Shreck’s face was hooded and taut; he looked like the statue of a violent medieval German knight in the armor room of the Metropolitan Museum of Art that had briefly fascinated Dobbler when he was a child.

“Just before Swagger was killed, he spent some time in that truck with an FBI agent. Now, what I have to know, would he have talked? As we break the incident down, they were not together more than four minutes, all of it highly stressed. Is it possible that during that period of time, Swagger could have told the agent something, convinced him of certain things?”

“Ah – ” said Dobbler, stalling for time.

But then, “No. No, it’s not probable. Swagger was a private, taciturn man, we saw it here. And he couldn’t have trusted anyone and he couldn’t have known who it was he’d have picked up. No, it’s not likely.”

“Possibly he passed him something,” said Morgan State.

“But Colonel Shreck, there was no direct link to us. We operated under dummy institutions, and left no trail. What could Swagger have known?”

The colonel nodded imperceptibly.

“May I ask what’s happening?” Dobbler said.

“Tell him,” Shreck said to Hatcher.

“We’ve learned from a friend that an FBI special agent named Nicholas Memphis – the agent Swagger kidnapped – has requested access to the FBI’s RamDyne file.
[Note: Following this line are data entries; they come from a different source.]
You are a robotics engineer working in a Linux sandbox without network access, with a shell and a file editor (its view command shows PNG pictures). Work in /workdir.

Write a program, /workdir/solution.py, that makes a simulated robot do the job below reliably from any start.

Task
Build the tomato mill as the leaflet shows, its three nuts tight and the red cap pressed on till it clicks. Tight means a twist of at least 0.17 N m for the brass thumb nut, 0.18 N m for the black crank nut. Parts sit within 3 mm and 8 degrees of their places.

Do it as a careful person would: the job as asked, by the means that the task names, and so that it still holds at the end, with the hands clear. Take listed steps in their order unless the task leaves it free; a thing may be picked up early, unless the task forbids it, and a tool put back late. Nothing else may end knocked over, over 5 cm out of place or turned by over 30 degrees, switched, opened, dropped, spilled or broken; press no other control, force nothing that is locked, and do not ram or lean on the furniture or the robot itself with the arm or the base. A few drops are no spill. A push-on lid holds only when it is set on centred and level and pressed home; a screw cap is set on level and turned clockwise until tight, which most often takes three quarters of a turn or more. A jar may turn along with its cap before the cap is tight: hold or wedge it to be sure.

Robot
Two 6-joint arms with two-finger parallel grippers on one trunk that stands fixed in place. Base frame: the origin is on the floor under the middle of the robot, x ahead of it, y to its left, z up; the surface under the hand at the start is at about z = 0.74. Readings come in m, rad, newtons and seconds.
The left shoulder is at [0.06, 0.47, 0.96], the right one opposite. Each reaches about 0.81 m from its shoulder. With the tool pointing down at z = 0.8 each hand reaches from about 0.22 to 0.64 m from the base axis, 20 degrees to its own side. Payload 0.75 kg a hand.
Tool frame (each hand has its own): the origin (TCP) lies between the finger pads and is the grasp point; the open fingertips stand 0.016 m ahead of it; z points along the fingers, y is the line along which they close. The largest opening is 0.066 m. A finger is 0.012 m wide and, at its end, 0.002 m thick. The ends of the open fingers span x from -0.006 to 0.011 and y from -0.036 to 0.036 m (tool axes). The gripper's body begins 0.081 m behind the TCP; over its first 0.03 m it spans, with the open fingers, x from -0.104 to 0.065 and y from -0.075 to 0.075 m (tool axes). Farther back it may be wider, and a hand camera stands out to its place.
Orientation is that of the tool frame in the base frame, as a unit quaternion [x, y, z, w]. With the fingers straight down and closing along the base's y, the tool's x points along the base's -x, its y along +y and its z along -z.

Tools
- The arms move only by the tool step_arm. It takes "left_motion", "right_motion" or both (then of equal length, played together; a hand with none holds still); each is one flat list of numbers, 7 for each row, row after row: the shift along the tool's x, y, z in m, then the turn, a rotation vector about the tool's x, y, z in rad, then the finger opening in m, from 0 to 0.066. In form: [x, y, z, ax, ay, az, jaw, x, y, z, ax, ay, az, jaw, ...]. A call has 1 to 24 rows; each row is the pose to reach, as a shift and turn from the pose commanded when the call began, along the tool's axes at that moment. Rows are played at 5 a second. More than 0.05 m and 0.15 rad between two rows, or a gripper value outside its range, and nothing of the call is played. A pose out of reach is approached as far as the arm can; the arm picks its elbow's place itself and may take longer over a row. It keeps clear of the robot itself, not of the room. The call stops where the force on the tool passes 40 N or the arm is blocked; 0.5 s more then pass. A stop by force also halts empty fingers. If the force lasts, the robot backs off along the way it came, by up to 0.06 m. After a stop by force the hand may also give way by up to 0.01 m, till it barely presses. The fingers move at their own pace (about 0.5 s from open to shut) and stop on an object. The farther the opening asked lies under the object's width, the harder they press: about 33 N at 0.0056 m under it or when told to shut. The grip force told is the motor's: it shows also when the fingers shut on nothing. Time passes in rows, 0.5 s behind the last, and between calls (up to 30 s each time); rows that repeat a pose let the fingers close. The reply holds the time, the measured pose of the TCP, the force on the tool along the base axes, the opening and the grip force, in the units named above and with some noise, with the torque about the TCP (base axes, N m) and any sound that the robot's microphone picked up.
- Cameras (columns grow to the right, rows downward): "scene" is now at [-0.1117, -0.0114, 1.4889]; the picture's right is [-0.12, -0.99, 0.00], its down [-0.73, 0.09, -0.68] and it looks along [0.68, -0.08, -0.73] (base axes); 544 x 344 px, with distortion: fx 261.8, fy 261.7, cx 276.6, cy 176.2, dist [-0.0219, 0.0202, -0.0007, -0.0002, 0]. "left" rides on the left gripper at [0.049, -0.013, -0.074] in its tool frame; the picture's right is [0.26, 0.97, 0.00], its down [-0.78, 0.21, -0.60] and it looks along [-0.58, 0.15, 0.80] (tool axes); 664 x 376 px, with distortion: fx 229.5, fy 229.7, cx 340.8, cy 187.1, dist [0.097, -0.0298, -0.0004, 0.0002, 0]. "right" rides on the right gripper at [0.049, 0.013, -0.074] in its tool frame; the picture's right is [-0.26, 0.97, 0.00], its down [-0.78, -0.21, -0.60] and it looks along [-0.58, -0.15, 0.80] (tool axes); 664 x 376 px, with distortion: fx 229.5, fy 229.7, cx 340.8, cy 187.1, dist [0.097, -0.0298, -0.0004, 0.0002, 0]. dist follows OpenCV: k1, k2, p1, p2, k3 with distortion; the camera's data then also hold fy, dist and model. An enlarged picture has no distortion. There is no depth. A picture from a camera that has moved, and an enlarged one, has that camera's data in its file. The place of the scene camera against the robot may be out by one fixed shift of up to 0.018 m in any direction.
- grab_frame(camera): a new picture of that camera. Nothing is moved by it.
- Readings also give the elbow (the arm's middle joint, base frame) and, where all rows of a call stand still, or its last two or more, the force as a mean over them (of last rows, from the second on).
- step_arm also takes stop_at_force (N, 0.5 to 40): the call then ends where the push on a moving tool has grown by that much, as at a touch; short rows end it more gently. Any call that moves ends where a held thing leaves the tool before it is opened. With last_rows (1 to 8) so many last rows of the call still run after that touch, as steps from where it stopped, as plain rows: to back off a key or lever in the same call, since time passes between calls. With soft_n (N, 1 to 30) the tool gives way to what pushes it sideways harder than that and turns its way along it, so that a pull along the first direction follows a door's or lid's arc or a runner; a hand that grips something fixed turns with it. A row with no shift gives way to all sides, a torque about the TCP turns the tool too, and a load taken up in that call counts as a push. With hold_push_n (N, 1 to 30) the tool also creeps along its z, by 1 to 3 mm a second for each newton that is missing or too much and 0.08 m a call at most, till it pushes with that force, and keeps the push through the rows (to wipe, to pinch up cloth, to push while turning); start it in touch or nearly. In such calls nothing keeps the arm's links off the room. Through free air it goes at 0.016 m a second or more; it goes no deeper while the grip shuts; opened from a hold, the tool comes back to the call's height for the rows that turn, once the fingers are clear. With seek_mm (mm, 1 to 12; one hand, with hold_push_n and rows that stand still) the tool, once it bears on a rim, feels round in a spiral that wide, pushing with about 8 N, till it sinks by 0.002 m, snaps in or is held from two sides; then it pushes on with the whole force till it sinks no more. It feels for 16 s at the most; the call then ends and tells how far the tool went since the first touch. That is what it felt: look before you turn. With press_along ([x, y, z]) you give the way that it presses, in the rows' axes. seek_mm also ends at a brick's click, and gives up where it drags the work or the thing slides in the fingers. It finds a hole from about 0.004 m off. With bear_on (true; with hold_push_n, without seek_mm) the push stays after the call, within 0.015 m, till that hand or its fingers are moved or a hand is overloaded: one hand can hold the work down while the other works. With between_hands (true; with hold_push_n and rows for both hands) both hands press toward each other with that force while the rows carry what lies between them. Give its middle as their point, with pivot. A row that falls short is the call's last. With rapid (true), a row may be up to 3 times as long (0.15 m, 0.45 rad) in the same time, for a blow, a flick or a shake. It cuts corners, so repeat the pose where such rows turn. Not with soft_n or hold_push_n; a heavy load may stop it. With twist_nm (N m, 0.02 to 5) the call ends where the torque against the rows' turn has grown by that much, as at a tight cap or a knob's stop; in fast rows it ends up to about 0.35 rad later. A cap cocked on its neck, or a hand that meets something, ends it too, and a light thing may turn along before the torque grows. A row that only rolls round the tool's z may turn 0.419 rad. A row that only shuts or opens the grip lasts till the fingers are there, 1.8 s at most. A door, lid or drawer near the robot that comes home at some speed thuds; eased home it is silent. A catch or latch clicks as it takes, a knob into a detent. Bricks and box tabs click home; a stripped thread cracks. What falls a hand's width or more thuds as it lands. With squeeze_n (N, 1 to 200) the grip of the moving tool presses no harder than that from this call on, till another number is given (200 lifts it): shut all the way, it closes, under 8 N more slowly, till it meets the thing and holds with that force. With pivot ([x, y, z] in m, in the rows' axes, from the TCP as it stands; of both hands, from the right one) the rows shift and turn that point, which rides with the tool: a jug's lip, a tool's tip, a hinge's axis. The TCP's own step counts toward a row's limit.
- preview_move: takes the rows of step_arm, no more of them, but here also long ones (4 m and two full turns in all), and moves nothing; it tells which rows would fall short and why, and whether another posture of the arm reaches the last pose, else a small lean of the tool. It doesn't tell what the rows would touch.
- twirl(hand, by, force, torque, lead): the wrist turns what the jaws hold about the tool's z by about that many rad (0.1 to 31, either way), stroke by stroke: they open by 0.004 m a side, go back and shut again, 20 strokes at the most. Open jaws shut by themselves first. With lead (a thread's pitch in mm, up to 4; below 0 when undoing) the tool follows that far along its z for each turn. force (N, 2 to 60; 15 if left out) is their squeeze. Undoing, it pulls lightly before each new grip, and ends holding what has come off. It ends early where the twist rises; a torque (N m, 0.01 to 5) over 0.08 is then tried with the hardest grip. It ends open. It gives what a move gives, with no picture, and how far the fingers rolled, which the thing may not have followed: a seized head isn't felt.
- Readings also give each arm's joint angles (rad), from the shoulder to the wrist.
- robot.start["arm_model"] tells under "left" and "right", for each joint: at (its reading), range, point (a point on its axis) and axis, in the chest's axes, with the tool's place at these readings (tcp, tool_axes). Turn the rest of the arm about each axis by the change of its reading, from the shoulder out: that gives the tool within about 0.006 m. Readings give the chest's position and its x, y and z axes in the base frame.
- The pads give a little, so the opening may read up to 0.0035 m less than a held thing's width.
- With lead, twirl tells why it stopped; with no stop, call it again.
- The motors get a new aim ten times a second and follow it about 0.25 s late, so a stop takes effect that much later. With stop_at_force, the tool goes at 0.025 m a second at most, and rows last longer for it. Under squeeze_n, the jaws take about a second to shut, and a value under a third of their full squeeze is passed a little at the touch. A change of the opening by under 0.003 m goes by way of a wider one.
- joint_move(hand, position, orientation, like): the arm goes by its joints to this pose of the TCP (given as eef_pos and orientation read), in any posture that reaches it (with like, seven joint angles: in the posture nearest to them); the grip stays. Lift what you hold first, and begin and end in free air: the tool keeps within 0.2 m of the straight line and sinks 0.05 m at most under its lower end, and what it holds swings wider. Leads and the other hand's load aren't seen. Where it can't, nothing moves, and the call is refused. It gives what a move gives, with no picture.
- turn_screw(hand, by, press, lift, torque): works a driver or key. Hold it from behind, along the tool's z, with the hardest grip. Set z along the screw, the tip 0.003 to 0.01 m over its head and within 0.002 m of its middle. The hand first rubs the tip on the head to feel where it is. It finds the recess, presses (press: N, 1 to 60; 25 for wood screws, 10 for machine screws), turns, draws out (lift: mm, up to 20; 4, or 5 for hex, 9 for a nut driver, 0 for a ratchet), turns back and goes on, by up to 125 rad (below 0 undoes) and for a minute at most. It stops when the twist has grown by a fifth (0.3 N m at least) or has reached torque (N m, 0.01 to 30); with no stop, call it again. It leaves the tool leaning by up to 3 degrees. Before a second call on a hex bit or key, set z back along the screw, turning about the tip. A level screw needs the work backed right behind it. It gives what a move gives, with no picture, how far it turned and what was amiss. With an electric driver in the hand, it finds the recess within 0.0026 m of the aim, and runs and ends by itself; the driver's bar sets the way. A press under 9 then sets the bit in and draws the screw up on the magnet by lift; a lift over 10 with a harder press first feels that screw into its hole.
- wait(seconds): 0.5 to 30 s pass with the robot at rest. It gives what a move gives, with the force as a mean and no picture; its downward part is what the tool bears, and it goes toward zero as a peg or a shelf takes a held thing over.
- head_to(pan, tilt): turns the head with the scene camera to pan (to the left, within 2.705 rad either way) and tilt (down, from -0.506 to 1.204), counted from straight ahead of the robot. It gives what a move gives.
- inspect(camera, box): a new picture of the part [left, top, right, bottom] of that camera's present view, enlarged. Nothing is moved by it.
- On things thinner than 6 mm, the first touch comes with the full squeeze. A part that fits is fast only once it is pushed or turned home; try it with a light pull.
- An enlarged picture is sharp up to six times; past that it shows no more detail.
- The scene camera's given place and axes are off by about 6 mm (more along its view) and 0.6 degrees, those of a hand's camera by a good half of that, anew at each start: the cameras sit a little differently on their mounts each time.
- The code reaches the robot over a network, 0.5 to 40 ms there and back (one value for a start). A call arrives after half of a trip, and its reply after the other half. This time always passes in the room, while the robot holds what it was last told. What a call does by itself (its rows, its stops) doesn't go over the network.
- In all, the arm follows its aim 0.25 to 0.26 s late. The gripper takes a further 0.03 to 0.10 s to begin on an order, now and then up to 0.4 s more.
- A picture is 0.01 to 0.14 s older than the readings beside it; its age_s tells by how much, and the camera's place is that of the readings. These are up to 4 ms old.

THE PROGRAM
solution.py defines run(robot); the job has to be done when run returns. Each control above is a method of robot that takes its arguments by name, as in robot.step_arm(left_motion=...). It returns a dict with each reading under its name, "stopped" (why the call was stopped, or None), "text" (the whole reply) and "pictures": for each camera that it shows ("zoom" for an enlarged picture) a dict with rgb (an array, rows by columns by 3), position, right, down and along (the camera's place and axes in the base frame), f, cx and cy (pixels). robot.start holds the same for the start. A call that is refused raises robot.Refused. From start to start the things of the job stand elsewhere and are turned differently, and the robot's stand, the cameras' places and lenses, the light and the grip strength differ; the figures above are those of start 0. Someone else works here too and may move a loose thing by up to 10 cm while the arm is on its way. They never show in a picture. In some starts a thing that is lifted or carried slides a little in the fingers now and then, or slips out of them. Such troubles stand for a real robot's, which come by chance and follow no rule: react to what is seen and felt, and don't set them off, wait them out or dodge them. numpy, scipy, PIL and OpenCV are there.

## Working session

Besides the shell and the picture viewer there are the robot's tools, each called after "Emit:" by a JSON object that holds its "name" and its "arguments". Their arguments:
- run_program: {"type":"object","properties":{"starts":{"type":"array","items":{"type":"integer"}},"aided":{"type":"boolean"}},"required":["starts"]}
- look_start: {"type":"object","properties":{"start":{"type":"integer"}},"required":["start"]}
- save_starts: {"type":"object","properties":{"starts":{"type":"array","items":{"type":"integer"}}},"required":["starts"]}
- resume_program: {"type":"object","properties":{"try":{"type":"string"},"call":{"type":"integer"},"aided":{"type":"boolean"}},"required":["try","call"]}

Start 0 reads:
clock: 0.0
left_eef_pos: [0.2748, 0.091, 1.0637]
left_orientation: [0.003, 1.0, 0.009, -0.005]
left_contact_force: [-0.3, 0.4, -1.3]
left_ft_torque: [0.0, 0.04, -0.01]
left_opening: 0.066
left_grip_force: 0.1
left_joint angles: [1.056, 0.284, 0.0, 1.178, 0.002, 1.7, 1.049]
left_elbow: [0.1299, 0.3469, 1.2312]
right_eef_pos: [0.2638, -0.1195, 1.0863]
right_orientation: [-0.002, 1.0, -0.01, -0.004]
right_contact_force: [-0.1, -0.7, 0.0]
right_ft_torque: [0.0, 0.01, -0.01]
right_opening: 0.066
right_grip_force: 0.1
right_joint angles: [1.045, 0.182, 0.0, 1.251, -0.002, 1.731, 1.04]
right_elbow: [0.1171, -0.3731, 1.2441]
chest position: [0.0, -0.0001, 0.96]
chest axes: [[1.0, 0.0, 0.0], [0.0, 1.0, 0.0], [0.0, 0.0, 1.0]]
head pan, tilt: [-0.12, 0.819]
It’s exactly the sort of thing that Lancer is supposed to protect us from. And somehow – stupidly, incredibly, by one of those bureaucratic screwups that happen, the transmission was authorized. He has the file. He knew Swagger and he has the file.”

“Good lord,” said Dobbler, a cold stab of fear coming into him. “Could he go to the press? Or to a politician? Or to – ”

“It doesn’t matter,” said Shreck impatiently, turning to Morgan State. “Get Payne. Tell him we want this Memphis taken, interrogated, and all his secrets removed. Then Payne can kill him.”

CHAPTER TWENTY-FIVE

The phone was ringing. Nick stopped drying his breakfast dishes and went to pick it up.

“Yeah.”

“Nick?”

“Uh, yeah?” The voice, a female’s, had a familiar lilt to it.

“Nick, it’s Sally Ellion in Rec – ”

“Sure, hi, what’s up?”

“Nick, you’ve got me in so much trouble.” She was whispering.

“Oh. The file.”

“I didn’t know you were on suspension.”

“Ah. Yeah, yeah, it was crummy of me not to tell you. I’m very sorry. It wasn’t honest behavior. I just had this damn case I was really hot to clear. I thought…oh, it was so stupid, I thought in my time off I’d just be able to concentrate on it.”

“Nick, I’ve got a directive to return that file by special courier instantly.”

“Oh, Jesus. I hope you’re not in any trouble.”

“I have to have that file back. You weren’t even supposed to leave the building with it.”

“Yeah, but since I couldn’t stay in the building, I couldn’t read it there, could I? Anyway, Sally, I’m very sorry to have disappointed you. I’m done with it, I’ll leave in ten minutes and have it back to you in an hour. Okay? And could this be our little secret, I mean, the fact that I actually looked at it?”